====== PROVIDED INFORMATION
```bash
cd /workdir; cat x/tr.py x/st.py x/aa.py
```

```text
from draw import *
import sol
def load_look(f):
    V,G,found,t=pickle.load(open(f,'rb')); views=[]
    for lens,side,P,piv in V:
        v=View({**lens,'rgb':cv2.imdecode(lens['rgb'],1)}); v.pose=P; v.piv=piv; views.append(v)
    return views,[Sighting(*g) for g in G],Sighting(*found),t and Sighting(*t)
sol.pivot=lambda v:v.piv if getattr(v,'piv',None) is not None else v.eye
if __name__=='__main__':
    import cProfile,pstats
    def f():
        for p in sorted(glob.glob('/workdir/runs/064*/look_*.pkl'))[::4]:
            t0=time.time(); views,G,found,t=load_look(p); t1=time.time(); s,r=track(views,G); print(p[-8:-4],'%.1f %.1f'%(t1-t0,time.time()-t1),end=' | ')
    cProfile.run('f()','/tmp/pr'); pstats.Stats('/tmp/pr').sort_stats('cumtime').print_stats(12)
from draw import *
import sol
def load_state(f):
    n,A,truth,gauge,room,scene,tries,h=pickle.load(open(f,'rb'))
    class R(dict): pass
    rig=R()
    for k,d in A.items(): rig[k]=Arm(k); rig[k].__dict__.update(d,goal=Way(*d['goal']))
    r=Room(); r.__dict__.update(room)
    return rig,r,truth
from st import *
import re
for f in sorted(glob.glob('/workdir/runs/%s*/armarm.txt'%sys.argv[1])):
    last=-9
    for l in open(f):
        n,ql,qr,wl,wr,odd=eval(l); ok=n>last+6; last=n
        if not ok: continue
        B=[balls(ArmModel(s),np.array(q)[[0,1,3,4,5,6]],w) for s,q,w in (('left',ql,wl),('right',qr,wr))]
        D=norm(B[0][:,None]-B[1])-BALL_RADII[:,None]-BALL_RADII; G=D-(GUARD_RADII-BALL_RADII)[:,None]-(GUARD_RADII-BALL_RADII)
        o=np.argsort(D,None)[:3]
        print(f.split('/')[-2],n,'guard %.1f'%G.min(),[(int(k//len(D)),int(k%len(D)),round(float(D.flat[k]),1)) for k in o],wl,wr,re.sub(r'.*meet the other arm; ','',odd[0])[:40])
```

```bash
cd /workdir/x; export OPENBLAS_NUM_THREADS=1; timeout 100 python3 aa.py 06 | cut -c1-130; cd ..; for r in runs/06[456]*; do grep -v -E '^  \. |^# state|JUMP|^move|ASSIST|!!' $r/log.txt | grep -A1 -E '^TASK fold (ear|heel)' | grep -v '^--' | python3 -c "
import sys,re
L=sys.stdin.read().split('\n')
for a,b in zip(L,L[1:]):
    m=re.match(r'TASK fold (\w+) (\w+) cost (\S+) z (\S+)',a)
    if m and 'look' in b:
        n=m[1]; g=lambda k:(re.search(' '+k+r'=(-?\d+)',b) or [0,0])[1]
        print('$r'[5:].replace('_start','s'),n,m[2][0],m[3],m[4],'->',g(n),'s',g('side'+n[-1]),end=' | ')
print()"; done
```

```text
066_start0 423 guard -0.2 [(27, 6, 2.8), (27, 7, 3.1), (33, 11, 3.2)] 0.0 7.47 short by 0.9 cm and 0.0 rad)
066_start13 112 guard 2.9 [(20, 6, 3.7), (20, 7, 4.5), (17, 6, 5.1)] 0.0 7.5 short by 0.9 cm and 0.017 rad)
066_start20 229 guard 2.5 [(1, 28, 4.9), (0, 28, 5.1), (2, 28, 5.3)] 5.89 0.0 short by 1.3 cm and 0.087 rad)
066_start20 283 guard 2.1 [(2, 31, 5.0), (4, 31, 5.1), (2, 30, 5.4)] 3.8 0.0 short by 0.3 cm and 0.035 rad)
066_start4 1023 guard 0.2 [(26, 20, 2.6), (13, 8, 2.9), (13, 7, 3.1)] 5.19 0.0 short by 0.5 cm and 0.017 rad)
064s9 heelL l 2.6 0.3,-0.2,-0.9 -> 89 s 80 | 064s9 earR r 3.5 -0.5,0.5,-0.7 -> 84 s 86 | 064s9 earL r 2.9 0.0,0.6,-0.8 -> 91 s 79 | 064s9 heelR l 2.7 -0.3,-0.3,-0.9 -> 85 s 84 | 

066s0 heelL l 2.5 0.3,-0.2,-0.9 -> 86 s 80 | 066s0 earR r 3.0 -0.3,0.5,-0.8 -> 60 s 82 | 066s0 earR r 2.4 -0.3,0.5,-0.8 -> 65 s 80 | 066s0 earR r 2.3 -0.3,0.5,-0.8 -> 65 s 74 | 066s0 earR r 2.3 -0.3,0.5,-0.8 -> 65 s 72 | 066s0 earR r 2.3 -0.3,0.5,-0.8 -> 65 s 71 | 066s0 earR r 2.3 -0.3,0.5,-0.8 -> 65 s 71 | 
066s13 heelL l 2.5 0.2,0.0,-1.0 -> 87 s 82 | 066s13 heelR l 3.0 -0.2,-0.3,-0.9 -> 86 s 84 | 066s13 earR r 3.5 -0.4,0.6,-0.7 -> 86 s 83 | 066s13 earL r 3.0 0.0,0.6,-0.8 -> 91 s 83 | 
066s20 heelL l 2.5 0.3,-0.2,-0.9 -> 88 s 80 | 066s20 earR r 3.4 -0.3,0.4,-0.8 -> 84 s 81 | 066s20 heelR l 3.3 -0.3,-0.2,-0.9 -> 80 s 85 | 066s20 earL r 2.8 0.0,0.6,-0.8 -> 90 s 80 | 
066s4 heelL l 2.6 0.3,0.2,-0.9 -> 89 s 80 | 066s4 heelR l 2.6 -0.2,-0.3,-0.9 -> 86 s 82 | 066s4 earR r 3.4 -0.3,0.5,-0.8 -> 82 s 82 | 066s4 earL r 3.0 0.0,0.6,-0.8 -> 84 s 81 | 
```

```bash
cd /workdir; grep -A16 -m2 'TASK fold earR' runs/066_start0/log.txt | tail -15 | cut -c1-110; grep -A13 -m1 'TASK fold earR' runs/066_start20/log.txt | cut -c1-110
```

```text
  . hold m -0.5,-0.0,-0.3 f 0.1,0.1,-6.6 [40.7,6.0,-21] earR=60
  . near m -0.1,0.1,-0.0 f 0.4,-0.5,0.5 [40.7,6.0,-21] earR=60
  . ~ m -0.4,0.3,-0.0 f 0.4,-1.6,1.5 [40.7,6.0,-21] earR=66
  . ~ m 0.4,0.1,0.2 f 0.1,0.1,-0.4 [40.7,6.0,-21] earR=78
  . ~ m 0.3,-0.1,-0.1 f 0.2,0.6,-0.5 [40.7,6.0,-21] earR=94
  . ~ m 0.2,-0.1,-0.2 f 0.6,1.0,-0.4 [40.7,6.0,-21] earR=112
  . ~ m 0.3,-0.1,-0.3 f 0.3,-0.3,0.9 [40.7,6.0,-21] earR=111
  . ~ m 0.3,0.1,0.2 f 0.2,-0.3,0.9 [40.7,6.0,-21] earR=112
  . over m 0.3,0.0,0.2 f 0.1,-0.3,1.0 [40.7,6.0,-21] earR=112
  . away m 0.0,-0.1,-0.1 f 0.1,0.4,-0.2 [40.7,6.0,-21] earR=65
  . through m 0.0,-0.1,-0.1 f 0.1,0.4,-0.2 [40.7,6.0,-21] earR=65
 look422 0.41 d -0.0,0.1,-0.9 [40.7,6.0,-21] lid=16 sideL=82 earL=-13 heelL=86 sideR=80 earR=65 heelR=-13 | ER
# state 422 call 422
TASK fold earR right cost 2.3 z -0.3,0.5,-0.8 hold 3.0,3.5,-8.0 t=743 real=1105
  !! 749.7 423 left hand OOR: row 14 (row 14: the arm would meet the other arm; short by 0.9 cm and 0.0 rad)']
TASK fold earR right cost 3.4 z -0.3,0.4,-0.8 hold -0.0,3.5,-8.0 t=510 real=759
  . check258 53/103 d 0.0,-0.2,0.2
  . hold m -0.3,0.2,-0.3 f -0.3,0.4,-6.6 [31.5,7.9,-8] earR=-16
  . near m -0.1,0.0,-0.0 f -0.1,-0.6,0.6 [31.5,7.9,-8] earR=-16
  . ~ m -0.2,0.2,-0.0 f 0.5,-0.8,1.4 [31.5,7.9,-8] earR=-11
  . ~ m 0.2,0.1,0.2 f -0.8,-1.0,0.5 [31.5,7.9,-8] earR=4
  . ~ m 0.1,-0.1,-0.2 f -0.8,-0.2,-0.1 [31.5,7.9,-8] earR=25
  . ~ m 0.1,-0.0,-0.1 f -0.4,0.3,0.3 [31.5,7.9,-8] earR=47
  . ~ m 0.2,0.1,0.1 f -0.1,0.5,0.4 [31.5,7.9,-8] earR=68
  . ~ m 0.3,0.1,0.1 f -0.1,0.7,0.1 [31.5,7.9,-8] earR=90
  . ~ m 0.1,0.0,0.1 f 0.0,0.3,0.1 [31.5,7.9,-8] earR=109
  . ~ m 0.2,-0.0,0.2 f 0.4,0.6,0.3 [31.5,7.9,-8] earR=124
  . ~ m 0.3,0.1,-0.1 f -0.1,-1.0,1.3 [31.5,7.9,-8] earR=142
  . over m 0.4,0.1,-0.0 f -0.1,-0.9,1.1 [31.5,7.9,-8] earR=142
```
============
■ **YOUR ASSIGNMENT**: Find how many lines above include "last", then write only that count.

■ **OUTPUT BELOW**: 2